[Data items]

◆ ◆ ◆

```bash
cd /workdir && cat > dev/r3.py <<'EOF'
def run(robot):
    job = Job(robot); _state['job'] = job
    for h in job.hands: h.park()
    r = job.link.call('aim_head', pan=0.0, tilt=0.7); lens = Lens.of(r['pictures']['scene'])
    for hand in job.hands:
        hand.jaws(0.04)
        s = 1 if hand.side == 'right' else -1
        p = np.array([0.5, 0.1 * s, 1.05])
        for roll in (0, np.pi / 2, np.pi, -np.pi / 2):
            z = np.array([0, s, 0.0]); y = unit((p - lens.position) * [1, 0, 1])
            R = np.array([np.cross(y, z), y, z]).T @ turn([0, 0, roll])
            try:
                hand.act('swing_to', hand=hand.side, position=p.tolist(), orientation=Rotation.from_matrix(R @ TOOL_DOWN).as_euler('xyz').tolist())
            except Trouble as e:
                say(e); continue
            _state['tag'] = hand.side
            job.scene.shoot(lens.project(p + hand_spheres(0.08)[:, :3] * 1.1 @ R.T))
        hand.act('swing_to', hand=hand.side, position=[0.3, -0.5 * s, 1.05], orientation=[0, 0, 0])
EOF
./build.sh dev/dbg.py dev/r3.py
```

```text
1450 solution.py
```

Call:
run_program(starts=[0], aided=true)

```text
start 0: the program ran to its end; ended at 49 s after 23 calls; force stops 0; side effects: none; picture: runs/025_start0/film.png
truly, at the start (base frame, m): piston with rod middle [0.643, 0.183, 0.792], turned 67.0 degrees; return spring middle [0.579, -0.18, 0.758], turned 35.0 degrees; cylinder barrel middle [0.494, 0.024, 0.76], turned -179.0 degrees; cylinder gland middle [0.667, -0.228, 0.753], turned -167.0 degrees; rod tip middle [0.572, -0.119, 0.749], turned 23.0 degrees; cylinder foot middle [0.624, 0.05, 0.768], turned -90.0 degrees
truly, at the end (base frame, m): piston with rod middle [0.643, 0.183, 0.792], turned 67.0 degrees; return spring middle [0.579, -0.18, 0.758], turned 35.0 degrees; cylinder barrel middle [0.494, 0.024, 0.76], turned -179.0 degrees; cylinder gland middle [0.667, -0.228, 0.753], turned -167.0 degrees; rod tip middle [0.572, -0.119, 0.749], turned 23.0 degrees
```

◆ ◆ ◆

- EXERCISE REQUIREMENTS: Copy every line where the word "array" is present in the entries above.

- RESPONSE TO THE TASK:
        p = np.array([0.5, 0.1 * s, 1.05])
            z = np.array([0, s, 0.0]); y = unit((p - lens.position) * [1, 0, 1])
            R = np.array([np.cross(y, z), y, z]).T @ turn([0, 0, roll])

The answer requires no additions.